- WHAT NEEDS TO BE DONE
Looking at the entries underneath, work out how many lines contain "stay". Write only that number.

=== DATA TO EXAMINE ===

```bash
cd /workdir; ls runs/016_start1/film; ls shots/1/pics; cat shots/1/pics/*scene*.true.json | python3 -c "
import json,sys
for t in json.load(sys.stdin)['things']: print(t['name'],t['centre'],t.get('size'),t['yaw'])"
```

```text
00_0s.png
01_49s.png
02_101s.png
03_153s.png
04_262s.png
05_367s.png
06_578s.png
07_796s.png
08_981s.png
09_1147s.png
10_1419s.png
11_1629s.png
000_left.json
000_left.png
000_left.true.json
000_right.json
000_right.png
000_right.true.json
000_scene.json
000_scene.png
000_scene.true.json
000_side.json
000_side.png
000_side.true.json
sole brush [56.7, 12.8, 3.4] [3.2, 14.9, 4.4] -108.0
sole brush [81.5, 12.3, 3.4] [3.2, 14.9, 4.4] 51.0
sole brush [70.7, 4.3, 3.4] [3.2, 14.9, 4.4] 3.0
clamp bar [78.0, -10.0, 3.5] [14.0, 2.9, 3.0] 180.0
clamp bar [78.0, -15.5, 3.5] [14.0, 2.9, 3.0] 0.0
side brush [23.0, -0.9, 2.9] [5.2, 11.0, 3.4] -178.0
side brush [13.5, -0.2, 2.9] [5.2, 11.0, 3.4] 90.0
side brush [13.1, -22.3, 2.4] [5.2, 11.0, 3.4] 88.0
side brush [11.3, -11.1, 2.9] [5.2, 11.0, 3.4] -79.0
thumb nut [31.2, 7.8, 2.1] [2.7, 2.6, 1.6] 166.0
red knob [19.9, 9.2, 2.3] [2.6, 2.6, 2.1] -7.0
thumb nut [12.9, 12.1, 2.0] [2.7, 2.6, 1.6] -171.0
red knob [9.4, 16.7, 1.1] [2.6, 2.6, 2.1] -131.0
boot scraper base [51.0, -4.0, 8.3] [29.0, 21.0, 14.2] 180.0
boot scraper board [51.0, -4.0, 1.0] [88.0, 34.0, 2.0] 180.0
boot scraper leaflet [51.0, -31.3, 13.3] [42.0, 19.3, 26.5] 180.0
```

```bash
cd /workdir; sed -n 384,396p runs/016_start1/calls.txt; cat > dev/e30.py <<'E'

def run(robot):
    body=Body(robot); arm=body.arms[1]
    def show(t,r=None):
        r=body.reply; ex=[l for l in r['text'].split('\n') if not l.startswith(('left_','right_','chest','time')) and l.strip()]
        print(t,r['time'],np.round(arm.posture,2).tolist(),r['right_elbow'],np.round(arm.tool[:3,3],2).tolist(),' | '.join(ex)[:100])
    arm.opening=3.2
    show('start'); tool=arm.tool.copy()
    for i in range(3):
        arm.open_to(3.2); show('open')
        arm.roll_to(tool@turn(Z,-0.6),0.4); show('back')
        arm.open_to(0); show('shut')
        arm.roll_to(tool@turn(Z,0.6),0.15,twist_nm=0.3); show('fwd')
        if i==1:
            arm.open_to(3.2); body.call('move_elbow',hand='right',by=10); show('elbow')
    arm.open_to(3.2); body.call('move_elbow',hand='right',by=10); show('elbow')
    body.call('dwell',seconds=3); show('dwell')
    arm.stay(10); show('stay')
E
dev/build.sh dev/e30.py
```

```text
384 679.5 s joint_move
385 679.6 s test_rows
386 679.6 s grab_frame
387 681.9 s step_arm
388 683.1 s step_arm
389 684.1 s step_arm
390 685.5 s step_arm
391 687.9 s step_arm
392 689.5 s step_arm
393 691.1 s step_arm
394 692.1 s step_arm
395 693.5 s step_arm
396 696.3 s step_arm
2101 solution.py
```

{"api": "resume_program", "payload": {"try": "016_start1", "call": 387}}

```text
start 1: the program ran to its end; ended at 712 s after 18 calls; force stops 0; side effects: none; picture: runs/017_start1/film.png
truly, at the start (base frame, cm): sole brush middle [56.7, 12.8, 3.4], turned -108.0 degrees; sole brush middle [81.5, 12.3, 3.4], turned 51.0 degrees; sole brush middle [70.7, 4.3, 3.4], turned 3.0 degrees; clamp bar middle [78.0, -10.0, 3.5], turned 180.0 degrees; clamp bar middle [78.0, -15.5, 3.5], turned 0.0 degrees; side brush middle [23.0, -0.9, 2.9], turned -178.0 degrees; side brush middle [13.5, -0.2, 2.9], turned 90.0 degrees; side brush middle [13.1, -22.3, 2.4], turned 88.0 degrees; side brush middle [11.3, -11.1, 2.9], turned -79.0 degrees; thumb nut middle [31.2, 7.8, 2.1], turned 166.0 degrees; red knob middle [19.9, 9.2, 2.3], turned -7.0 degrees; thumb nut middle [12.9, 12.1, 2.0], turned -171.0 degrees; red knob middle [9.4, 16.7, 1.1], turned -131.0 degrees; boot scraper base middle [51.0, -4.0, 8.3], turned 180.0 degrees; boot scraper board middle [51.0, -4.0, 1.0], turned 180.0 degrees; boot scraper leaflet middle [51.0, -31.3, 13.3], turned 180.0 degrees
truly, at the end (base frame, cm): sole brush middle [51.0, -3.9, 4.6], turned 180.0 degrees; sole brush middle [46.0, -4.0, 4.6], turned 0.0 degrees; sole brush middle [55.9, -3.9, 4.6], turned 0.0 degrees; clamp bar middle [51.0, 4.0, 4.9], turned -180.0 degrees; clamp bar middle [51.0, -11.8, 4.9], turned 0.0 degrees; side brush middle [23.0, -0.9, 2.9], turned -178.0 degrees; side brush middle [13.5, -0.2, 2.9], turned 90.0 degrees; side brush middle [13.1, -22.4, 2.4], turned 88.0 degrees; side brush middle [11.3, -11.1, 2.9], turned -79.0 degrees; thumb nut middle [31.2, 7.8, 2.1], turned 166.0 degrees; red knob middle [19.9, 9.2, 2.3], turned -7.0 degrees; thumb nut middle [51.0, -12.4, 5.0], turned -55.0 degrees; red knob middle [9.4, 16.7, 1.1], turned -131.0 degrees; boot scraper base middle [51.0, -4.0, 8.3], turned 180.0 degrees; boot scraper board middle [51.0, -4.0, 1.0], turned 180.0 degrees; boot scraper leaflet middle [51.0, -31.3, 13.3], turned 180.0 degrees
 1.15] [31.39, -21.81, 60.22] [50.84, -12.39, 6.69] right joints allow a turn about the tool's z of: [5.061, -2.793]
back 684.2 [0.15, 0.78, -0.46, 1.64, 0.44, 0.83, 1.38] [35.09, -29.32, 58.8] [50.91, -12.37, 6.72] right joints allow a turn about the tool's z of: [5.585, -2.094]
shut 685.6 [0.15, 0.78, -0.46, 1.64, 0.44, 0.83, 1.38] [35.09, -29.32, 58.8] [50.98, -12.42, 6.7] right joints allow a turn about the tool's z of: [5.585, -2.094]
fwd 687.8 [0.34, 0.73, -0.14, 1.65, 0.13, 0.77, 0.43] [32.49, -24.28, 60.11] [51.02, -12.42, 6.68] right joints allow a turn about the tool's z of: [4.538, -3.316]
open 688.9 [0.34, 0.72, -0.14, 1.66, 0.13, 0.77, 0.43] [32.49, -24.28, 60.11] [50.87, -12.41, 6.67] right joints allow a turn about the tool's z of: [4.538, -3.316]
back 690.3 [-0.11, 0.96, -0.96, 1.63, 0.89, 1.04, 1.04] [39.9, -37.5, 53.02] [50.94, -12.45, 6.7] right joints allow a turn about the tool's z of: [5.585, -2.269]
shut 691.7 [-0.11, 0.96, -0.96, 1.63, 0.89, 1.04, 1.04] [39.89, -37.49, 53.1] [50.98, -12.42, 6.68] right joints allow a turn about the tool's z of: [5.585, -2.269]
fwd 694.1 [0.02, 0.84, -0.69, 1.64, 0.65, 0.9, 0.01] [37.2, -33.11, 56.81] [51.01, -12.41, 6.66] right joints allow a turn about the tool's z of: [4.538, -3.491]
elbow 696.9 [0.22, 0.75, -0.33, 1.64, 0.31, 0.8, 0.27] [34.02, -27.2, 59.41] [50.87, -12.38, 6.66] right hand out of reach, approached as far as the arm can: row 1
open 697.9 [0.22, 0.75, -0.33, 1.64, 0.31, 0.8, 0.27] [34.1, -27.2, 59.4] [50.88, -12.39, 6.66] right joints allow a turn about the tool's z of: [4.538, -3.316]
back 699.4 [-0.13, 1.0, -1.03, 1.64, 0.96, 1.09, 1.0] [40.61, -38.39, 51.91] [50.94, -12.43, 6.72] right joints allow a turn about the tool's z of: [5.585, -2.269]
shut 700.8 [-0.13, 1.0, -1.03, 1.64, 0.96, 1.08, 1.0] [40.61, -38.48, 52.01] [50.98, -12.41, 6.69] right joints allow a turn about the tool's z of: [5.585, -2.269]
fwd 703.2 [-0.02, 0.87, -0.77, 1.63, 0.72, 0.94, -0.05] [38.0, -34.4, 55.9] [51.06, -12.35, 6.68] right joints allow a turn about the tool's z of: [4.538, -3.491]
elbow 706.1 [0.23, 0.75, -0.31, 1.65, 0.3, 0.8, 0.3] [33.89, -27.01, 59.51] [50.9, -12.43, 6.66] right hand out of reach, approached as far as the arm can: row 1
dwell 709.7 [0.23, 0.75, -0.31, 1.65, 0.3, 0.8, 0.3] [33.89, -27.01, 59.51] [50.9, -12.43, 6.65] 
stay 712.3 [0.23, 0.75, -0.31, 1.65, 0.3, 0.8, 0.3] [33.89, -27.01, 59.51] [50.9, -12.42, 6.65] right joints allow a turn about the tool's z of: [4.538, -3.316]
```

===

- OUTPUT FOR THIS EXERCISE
2